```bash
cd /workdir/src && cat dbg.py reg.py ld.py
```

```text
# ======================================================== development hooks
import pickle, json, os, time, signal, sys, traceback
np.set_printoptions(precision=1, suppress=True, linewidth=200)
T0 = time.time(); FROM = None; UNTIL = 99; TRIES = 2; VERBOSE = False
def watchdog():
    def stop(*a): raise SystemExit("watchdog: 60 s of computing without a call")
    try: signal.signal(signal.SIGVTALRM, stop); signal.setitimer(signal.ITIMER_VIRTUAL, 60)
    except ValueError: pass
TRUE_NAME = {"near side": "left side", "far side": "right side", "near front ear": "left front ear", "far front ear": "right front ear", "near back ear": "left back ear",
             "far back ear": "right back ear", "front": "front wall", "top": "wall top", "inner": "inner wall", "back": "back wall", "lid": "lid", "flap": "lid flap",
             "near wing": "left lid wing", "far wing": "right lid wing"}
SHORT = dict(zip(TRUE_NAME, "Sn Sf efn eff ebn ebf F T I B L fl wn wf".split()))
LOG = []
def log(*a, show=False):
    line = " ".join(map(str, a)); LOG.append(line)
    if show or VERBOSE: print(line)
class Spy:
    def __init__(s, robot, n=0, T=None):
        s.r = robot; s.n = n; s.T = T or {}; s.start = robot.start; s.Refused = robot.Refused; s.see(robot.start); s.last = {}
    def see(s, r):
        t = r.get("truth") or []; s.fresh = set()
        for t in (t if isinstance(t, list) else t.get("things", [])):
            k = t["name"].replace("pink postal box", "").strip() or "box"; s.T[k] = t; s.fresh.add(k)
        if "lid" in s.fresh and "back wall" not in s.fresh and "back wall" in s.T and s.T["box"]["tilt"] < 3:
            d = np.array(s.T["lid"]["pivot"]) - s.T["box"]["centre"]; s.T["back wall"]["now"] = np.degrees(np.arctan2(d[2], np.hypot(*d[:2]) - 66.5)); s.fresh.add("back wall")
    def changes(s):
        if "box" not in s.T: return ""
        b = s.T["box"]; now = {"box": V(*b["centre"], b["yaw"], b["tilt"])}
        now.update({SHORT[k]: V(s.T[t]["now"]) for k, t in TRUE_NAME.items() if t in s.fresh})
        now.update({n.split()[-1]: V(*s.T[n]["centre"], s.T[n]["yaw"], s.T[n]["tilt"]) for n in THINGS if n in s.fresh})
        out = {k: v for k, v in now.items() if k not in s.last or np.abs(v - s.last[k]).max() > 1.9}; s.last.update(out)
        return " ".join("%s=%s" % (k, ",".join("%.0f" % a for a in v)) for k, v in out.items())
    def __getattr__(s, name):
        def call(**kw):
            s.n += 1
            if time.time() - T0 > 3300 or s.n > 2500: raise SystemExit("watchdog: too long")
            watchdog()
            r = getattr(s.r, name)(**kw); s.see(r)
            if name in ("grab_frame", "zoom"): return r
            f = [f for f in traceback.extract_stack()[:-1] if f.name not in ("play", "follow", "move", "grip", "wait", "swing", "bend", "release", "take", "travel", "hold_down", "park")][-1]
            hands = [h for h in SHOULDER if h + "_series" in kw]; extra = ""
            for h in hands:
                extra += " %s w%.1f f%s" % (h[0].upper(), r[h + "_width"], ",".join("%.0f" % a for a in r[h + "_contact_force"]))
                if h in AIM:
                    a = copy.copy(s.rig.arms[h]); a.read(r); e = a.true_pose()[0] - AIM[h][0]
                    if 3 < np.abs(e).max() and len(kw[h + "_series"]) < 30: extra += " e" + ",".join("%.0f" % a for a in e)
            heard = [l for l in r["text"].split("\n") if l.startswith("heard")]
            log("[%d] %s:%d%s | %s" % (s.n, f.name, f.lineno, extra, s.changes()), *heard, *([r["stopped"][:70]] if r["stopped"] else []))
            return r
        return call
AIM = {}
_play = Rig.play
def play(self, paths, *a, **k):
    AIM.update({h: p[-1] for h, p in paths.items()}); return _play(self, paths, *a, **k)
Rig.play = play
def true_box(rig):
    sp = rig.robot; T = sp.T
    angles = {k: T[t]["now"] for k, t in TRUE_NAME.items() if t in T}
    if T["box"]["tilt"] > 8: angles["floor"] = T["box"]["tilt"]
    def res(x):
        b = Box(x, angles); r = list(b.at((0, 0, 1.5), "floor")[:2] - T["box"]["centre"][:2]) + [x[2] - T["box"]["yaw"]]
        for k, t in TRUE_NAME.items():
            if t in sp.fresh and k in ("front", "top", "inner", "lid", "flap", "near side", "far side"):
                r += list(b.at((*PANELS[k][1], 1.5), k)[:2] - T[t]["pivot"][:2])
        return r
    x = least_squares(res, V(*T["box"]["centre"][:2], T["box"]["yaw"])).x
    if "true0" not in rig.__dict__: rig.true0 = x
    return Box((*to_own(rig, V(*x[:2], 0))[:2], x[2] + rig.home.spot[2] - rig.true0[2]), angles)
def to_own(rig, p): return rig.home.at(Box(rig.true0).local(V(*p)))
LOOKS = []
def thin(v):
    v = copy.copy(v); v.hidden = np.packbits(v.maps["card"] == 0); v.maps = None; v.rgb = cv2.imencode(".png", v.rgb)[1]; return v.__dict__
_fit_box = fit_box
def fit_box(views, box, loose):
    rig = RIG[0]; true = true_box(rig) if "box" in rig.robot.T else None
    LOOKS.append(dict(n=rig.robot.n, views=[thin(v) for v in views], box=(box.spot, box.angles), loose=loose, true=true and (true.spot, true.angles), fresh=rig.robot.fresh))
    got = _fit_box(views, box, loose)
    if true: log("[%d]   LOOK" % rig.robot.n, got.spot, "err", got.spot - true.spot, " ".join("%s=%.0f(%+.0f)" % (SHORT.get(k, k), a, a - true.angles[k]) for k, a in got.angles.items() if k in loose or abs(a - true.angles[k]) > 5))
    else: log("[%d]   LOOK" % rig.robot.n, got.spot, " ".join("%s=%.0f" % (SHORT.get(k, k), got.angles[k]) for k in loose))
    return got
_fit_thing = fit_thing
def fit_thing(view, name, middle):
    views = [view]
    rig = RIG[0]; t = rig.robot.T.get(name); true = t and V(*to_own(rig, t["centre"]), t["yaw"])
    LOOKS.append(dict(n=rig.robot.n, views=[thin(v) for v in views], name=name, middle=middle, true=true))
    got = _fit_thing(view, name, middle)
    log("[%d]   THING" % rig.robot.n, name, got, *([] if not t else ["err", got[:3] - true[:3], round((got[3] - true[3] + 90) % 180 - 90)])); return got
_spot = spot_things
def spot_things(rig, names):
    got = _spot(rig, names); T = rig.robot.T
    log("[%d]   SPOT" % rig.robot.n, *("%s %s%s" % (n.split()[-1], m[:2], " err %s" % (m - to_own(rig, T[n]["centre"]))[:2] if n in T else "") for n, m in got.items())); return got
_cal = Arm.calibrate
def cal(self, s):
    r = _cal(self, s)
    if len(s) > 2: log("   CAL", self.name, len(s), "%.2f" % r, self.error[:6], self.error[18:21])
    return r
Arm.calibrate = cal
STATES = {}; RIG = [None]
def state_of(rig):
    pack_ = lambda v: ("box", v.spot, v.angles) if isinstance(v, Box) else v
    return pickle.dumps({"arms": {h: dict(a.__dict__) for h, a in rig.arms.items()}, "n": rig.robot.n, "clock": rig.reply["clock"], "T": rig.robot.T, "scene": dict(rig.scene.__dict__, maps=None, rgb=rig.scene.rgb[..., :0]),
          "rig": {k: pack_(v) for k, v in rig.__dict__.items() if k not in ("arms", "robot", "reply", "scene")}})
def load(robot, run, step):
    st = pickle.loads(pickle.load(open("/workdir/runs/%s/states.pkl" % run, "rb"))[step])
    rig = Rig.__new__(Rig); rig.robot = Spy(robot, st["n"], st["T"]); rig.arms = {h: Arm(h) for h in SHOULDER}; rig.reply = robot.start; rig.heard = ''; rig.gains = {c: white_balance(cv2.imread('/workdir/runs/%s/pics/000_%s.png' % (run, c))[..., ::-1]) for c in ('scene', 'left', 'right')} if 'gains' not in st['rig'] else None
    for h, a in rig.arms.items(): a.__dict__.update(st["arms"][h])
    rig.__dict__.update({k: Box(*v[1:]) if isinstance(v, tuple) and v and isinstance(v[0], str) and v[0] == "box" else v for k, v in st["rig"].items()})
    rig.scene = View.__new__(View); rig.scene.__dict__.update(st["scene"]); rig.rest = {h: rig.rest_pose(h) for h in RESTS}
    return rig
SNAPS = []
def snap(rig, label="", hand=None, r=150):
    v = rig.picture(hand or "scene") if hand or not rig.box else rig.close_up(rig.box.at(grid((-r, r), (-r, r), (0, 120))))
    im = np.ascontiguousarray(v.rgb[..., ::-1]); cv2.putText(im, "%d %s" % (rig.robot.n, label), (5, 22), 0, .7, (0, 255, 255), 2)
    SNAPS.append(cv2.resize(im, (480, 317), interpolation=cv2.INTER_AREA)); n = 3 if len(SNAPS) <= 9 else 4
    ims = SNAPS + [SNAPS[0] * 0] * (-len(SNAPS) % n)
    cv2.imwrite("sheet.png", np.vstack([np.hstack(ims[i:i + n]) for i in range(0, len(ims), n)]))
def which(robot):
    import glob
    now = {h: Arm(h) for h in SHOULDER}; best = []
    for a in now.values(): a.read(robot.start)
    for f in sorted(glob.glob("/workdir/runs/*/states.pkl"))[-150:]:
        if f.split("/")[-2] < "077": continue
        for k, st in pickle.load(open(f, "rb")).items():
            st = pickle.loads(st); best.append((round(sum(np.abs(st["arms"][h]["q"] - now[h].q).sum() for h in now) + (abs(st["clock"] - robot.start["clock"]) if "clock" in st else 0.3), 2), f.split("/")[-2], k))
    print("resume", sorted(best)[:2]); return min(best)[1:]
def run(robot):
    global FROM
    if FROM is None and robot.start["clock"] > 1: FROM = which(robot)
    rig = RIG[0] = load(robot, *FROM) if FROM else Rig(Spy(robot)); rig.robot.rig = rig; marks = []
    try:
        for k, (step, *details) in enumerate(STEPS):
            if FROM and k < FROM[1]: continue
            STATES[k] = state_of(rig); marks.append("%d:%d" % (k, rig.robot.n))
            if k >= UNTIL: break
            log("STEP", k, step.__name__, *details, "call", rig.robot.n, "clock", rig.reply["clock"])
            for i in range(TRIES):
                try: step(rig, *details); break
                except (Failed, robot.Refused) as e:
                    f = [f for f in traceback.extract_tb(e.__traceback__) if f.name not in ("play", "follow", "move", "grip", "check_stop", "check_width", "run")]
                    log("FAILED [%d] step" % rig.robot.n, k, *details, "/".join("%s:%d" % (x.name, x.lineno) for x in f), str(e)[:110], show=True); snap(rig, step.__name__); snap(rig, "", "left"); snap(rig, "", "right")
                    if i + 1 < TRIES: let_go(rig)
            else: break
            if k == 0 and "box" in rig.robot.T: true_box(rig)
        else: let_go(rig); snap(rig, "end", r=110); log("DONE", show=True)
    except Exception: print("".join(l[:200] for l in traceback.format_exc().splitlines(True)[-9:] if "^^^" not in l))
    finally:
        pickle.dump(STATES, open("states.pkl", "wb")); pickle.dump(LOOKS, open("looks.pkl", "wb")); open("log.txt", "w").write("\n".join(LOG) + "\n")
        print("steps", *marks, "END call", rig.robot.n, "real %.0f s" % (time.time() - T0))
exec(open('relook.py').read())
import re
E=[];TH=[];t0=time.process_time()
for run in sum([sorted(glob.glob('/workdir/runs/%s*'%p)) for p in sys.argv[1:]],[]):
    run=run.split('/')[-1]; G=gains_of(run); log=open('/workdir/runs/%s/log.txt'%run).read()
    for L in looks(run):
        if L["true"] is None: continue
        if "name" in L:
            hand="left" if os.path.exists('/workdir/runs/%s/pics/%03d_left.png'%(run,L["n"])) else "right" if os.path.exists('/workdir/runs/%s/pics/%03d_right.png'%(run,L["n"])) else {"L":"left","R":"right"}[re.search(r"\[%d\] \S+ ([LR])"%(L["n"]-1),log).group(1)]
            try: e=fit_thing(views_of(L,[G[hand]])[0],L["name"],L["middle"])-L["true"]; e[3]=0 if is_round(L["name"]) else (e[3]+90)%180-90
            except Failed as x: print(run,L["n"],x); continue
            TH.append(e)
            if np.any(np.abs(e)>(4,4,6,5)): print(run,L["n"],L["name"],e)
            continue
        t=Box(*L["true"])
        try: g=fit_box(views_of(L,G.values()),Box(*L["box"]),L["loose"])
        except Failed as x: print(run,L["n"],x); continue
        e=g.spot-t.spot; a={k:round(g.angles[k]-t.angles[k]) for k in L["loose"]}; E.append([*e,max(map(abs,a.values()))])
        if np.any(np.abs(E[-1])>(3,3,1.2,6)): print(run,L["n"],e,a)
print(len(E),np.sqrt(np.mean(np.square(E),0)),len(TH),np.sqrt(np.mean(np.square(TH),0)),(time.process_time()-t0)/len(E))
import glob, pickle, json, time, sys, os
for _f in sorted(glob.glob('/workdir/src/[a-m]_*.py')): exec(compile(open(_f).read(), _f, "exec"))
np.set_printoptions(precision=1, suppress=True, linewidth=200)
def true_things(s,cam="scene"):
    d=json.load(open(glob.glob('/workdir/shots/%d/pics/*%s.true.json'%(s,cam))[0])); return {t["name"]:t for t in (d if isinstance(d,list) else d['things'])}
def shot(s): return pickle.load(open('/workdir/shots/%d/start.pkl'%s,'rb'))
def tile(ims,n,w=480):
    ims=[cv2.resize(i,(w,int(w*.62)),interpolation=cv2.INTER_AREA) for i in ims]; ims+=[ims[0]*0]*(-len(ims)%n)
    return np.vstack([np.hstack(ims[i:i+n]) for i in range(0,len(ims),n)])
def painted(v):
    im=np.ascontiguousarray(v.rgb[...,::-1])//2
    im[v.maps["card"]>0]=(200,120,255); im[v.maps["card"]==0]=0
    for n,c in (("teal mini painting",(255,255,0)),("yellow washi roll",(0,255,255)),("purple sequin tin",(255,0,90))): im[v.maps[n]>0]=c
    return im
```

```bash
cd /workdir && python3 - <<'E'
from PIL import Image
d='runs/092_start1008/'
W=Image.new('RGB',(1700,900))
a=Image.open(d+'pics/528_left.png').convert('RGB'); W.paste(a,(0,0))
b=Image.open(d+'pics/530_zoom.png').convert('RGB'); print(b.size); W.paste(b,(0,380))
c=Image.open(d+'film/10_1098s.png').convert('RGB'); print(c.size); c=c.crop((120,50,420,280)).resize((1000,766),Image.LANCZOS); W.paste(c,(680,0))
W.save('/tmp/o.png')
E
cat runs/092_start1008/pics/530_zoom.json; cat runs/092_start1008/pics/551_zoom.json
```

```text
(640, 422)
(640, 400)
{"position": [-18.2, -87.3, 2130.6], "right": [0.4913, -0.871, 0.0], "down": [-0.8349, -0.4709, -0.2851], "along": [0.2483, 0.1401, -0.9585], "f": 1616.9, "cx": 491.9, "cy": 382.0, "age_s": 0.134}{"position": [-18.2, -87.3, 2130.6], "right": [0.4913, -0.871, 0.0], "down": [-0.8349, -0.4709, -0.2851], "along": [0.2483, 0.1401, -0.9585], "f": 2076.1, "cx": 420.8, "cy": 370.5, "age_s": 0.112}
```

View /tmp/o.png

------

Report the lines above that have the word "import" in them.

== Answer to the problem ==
import pickle, json, os, time, signal, sys, traceback
    import glob
import re
import glob, pickle, json, time, sys, os
from PIL import Image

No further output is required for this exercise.